A second imperative is that productivity and wages should be improved, which is partly why openness and global linkages are important. A third is that job creation must be accelerated, especially for young work seekers. A fourth is that social services — schooling, healthcare, social security and welfare services — must be improved.

The context is an economy caught in a “low-growth trap” brought on by worsening commodity prices and trade conditions after the 2008 recession and a subsequent deterioration in investor confidence. Political and policy uncertainty, institutional weaknesses and unresolved regulatory conflicts have contributed to the low-growth environment.

The circumstances call for a heterodox mix of policy initiatives, to improve investment and growth and to broaden opportunities and employment. Economic activity has to be boosted without raising the public debt-to-GDP ratio beyond current projections..

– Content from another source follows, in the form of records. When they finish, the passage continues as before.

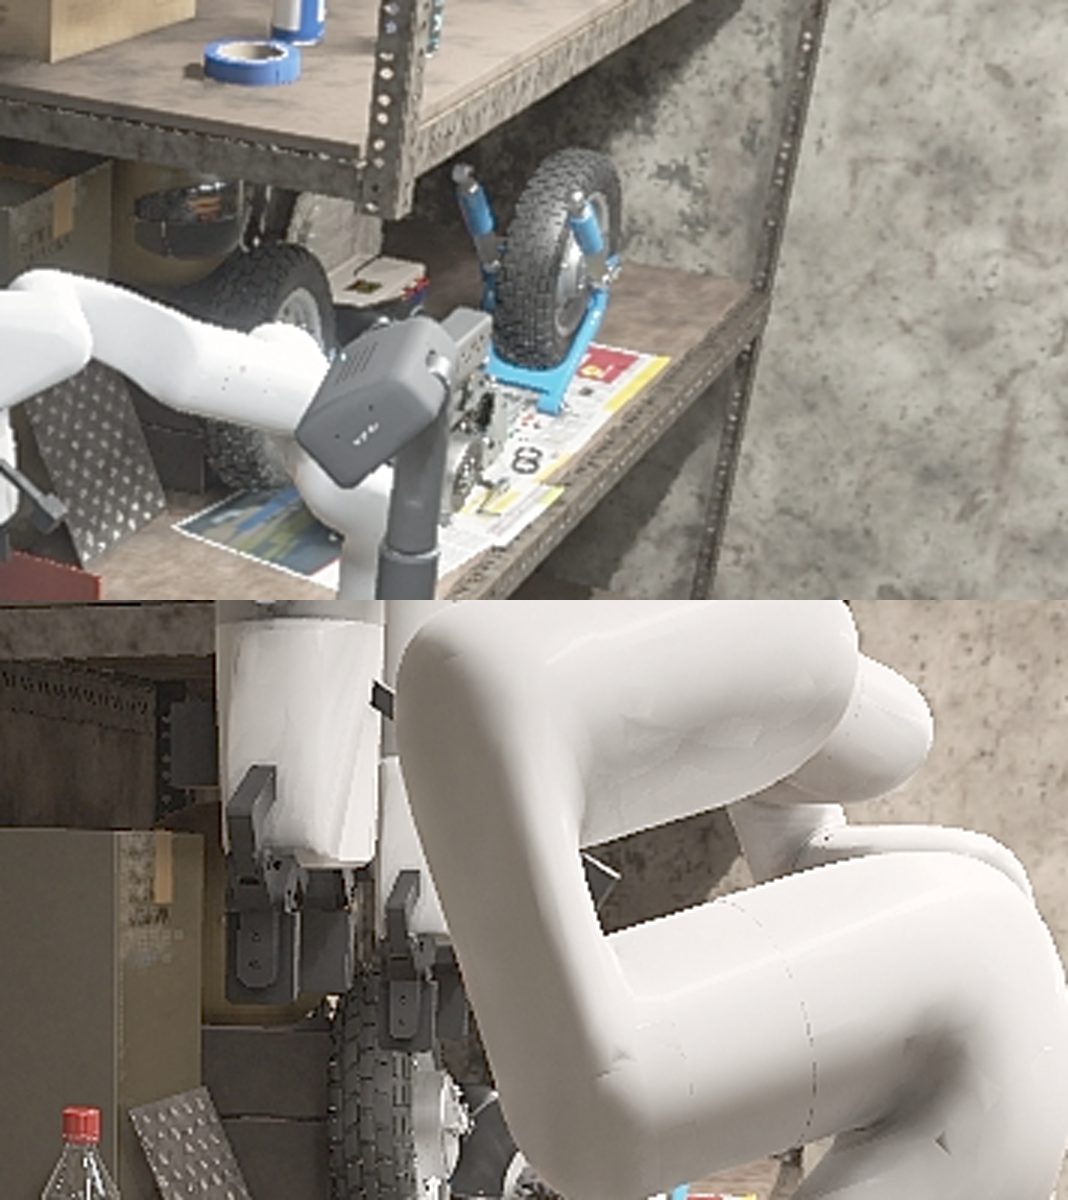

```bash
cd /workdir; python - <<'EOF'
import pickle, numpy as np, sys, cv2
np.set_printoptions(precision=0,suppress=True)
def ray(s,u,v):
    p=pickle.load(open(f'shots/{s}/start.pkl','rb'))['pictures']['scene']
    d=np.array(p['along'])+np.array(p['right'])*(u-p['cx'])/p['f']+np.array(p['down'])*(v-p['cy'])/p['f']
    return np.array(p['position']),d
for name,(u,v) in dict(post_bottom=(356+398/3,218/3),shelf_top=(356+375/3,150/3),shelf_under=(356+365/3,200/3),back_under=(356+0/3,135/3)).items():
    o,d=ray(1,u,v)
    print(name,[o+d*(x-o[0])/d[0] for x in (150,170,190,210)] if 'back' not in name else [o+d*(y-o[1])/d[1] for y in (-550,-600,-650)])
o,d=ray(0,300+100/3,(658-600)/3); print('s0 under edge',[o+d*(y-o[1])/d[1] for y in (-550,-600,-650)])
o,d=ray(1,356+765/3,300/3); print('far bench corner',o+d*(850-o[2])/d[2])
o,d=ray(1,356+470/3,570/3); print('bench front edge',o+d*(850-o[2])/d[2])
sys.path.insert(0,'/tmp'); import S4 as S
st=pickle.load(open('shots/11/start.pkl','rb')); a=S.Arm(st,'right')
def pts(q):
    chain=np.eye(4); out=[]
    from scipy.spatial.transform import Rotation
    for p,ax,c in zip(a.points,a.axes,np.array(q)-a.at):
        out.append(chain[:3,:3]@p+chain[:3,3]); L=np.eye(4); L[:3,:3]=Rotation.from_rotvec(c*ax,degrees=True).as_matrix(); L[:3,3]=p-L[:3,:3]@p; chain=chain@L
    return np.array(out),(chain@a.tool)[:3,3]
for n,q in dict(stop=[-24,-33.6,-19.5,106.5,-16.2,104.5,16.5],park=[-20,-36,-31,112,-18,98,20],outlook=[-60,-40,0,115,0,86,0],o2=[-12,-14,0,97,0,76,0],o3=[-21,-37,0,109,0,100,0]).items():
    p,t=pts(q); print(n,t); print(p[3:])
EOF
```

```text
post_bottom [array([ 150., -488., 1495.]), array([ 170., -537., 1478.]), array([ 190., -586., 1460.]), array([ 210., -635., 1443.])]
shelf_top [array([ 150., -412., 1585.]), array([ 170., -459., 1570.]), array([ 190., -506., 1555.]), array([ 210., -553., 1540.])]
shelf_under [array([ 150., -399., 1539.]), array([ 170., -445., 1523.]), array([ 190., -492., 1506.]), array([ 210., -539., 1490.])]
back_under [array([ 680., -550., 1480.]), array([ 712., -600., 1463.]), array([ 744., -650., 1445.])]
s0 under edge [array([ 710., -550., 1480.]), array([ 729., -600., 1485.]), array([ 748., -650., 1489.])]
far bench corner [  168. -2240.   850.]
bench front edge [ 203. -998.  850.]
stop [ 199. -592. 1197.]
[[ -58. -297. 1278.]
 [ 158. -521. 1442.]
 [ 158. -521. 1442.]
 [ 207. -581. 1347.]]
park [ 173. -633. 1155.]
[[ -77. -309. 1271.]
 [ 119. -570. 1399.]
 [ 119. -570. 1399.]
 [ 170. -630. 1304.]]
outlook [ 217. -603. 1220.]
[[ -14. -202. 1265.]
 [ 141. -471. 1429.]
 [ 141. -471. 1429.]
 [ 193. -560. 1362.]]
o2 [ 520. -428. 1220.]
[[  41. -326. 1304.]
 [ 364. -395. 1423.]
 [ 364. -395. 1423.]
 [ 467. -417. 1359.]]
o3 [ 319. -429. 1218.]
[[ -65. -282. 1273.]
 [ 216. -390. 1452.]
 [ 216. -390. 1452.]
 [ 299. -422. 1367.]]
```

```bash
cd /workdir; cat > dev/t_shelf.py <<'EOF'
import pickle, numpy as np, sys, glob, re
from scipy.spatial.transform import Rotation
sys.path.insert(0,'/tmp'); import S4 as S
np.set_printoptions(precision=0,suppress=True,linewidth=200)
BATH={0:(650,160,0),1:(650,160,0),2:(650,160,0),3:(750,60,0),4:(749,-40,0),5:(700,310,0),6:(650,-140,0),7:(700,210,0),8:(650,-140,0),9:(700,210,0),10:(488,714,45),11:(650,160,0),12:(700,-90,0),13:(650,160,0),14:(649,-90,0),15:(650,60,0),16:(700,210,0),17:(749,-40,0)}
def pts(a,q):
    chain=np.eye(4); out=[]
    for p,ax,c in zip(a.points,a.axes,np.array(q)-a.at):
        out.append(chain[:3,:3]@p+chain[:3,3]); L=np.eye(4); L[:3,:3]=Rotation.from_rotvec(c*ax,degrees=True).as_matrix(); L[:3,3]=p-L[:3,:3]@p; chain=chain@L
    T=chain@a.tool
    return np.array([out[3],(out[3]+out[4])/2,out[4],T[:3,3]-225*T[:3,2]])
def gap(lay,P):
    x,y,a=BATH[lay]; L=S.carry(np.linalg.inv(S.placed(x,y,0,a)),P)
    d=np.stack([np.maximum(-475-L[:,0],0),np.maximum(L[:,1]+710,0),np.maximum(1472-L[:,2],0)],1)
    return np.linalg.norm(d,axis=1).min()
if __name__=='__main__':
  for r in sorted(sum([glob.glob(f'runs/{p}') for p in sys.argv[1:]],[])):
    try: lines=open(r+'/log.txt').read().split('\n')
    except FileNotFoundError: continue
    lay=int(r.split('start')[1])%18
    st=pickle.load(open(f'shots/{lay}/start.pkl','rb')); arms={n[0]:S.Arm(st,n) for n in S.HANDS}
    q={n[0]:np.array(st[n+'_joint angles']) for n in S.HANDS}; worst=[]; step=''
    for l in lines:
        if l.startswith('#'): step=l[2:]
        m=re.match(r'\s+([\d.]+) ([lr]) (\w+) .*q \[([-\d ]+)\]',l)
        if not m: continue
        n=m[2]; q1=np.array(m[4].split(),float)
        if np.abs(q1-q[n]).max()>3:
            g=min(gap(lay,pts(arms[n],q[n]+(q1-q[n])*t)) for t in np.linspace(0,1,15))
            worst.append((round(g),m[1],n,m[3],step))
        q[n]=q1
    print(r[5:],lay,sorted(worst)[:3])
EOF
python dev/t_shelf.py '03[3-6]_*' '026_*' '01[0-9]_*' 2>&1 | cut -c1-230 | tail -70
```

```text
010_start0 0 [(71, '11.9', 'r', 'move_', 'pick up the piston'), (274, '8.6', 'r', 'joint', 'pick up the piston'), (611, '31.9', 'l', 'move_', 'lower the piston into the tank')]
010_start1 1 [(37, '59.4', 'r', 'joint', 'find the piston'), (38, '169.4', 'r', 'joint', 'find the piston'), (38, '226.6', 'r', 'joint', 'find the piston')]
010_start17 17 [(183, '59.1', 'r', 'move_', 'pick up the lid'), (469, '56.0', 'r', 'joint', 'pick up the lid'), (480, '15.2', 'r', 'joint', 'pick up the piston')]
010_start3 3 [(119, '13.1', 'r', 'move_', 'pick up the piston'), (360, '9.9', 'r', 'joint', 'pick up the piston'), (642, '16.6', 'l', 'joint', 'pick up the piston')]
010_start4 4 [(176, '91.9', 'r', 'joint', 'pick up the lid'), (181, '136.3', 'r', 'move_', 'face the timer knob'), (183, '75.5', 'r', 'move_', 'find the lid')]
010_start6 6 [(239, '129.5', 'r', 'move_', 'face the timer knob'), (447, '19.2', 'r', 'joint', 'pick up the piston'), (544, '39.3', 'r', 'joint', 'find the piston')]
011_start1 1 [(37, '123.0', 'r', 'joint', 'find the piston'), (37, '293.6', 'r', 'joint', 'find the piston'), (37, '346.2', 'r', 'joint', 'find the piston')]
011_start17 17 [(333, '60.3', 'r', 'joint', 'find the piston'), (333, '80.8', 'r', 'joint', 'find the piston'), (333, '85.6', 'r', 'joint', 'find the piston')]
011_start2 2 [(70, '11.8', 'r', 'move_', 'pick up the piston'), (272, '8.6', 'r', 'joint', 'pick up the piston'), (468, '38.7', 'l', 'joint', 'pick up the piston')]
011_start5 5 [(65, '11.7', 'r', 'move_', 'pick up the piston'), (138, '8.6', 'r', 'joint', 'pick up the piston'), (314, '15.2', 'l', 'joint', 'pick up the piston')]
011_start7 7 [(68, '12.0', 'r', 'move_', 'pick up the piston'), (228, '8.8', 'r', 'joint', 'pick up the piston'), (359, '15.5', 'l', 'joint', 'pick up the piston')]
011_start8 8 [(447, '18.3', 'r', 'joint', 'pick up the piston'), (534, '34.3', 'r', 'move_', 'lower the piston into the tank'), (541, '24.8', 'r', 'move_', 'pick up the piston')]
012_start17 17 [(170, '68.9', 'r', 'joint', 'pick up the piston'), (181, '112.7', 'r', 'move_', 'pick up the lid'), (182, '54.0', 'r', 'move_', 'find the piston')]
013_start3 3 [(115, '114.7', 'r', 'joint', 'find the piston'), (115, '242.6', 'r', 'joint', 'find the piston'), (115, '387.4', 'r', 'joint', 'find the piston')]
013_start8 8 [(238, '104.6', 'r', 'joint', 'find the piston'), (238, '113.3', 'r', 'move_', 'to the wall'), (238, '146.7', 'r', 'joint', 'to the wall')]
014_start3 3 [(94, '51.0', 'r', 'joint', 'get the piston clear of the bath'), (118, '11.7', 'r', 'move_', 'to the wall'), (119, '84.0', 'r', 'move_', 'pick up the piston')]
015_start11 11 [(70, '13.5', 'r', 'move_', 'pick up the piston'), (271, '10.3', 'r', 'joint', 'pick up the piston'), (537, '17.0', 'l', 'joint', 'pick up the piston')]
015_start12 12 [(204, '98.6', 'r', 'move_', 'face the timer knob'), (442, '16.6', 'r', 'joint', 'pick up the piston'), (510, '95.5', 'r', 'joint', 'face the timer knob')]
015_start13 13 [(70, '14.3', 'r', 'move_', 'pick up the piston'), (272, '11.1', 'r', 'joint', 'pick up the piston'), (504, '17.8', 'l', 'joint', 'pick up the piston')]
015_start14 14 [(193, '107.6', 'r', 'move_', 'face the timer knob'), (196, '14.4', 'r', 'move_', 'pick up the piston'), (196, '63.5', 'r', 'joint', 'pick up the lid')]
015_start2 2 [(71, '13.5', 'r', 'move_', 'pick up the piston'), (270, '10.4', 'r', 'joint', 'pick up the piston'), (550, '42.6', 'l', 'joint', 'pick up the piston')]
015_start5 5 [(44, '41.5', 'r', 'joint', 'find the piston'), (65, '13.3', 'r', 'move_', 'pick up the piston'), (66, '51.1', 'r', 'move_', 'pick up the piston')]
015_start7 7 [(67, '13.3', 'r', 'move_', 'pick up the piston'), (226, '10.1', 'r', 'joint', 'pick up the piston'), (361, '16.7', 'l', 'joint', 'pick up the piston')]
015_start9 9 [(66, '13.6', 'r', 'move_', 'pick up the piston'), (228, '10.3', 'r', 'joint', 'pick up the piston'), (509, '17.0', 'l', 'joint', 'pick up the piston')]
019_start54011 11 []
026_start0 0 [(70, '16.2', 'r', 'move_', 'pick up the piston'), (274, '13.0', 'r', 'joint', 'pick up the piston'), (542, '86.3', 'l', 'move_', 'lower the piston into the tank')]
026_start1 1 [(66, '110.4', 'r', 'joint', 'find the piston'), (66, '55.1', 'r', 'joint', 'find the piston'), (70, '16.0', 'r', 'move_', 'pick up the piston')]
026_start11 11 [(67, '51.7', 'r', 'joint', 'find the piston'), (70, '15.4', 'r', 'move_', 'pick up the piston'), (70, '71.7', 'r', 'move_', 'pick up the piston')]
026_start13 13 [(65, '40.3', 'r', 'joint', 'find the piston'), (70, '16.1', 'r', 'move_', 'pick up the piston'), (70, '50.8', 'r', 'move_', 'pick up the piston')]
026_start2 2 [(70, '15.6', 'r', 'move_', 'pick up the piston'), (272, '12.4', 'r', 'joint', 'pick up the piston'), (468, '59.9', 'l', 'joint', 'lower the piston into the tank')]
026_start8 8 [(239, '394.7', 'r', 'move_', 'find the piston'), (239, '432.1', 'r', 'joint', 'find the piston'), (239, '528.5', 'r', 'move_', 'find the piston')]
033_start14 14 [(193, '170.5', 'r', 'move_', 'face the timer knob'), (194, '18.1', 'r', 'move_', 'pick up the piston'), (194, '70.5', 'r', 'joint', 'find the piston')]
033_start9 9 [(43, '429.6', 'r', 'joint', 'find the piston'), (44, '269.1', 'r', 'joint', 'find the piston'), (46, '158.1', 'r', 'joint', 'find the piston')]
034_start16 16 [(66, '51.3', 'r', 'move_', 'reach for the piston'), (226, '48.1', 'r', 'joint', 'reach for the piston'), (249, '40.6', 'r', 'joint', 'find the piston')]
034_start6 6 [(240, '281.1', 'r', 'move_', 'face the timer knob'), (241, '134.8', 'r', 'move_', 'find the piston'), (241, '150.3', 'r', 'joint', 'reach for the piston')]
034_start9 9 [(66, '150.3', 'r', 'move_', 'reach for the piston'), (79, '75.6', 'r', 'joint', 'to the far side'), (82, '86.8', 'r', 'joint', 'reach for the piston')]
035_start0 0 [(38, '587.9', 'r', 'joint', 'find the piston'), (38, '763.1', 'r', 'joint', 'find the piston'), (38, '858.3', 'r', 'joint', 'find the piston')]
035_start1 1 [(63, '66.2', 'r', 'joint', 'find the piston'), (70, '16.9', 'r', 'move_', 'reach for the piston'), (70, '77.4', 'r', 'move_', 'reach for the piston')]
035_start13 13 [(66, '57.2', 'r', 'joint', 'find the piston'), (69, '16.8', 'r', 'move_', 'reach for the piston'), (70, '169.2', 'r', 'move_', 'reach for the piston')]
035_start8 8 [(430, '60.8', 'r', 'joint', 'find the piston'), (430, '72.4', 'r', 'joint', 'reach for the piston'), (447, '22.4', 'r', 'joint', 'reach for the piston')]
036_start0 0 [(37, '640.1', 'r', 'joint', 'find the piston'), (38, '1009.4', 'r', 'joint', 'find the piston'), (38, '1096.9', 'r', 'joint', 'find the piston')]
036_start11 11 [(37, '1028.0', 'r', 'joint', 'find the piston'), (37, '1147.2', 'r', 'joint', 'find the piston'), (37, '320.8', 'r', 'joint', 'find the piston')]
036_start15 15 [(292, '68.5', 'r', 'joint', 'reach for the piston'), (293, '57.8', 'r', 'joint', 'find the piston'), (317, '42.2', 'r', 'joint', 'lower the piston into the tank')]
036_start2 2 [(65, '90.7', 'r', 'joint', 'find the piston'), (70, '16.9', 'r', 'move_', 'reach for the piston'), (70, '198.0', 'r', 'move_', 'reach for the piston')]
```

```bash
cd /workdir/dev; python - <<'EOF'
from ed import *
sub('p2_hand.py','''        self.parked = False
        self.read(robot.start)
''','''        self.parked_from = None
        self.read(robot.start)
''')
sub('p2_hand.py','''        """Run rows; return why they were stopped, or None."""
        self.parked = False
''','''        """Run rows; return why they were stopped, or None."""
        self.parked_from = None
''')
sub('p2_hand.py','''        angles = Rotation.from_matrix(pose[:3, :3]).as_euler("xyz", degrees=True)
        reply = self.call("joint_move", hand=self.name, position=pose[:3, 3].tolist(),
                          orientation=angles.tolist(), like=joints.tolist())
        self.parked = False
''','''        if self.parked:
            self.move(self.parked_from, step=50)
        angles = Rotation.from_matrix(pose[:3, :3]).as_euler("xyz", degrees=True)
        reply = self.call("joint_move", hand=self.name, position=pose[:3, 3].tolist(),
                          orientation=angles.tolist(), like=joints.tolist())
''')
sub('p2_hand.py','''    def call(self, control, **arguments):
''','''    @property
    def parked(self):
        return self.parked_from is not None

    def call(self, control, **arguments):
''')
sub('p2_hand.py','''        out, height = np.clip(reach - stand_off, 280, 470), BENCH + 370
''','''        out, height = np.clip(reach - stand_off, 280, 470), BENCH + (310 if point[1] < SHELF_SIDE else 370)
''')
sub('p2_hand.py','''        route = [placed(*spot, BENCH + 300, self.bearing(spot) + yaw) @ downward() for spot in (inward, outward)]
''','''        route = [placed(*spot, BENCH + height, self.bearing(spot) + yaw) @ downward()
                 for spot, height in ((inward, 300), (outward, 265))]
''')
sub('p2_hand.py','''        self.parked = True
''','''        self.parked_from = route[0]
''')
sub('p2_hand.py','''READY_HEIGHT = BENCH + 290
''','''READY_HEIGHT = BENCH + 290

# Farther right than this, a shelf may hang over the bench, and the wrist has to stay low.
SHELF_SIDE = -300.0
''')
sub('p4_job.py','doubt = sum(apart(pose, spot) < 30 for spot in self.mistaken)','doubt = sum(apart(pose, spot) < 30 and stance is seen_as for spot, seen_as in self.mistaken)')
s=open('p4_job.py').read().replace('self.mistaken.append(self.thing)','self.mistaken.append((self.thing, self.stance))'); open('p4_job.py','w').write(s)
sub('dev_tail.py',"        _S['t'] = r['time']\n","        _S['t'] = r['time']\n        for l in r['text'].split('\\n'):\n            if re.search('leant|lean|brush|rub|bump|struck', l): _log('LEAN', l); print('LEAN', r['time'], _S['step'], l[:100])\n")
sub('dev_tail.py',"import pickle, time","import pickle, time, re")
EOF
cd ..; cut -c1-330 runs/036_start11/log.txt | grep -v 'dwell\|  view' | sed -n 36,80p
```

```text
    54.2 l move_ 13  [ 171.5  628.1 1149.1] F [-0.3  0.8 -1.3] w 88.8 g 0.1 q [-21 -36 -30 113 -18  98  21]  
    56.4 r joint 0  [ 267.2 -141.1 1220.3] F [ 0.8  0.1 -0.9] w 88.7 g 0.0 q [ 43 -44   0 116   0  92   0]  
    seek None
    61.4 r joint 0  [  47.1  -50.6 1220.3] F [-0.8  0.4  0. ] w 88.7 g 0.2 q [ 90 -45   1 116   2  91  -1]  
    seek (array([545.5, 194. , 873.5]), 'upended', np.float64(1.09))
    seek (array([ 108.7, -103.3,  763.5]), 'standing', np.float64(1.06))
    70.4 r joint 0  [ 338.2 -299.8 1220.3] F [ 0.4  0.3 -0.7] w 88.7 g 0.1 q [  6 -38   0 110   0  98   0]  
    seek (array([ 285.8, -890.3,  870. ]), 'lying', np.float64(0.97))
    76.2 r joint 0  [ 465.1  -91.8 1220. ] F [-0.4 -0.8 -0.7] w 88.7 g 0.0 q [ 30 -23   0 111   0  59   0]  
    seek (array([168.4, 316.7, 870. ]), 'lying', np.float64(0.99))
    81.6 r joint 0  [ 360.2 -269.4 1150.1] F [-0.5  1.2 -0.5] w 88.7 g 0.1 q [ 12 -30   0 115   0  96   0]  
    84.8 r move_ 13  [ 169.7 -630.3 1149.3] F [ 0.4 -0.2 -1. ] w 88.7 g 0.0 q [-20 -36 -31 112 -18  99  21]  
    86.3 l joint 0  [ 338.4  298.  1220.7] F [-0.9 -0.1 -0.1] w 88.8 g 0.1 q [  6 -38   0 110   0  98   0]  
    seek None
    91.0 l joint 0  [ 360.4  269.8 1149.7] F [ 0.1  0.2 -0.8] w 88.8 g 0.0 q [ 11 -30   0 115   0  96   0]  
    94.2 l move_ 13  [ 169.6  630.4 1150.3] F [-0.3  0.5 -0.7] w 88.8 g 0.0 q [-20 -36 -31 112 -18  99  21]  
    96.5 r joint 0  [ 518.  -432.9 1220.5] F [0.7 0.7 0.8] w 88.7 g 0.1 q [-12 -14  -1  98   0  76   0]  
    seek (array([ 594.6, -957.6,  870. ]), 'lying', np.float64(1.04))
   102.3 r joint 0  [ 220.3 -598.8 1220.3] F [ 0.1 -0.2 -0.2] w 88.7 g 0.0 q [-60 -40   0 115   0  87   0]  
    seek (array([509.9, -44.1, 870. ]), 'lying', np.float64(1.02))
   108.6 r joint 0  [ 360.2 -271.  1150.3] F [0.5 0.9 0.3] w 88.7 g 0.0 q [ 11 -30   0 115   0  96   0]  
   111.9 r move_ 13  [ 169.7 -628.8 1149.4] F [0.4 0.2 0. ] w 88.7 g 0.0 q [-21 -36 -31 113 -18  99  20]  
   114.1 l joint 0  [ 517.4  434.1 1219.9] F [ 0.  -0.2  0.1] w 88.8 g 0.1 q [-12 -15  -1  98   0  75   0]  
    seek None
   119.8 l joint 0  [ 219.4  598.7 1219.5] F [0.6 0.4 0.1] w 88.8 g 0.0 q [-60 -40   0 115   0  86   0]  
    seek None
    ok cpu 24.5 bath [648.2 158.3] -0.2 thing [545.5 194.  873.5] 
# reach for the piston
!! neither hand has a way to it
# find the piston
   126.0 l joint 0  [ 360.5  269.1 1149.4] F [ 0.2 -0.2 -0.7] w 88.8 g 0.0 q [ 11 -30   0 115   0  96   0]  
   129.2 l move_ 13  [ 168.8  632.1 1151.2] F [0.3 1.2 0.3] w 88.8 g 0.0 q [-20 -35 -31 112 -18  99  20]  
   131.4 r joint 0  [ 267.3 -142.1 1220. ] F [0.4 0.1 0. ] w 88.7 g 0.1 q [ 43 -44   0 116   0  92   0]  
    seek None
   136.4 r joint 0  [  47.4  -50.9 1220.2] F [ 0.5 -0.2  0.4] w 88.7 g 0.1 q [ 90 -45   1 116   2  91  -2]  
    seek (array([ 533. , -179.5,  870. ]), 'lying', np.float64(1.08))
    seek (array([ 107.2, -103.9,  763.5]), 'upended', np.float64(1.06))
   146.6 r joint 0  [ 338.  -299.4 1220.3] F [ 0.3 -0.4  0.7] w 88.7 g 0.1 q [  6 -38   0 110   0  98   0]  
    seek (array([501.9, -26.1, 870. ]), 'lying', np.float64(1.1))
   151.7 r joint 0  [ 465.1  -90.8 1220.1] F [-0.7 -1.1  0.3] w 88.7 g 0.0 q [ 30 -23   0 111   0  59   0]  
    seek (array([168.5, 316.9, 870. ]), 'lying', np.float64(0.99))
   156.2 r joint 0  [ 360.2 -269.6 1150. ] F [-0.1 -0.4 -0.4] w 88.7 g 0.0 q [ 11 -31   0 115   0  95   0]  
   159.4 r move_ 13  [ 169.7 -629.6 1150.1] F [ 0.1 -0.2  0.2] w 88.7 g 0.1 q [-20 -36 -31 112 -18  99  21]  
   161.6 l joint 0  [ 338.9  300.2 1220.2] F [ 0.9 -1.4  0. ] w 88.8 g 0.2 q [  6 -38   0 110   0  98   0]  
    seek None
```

Broadening credit extension

Financial deepening, the diversification of enterprise funding and real growth in private sector credit extension are enabling conditions for investment and economic growth. Public sector borrowing has grown rapidly over the past decade, but private sector investment and borrowing have been sluggish.

A more accommodating financial environment can assist in creating conditions for a more buoyant recovery. Global financial easing has kept interest rates low since the recession, but this has facilitated financial recapitalisation and disintermediation rather than easier access to trade or investment credit.

As interest rates rise over the period ahead, it is important that offsetting measures be adopted to ensure that credit conditions improve. Stronger growth in public and private sector financing cannot be expected to arise spontaneously in the presence of regulatory uncertainty or pessimism about growth prospects.

Concerted efforts are needed to construct a more favourable financial environment. A high-level accord or understanding between the finance ministry, the South African Reserve Bank and the heads of the major banks to support stronger growth in development financing and credit extension would be a useful starting point.

Although development finance institutions have a complementary role to play in this, to mitigate risk in municipal finance and the housing “gap market”, for example, the private financial sector has far greater resources and must be the main player.

A competitive exchange rate

Export-oriented manufacturing, tourism and trade in services are important growth drivers, but they cannot thrive if the exchange rate is highly volatile and overvalued. The present policy stance on the exchange rate is confused — it appears to assume that because a weak rand cannot be defended in the presence of adverse sentiment, it is also impossible to counter unwanted rand strength. It is, of course, impossible to “stabilise” the rand in real terms, but it doesn’t follow that its value should be left entirely to the vicissitudes of the market.

For a time, there was agreement between the treasury and the Reserve Bank to “lean against the wind” with foreign exchange purchases when market trends and global currency movements led to an unwarranted strengthening of the rand. This contributed to a substantial rise in official reserves until about 2010.

But there is no longer a shared understanding of the associated security holdings and sterilisation costs, and so the required forex market interventions have fallen away.

In the absence of a more active exchange rate policy, industrial development and trade rely too heavily on protectionist measures. And in the absence of better co-ordinated trade and investment policies, the current account of the balance of payments remains a drag on growth and a continuing drain on national wealth.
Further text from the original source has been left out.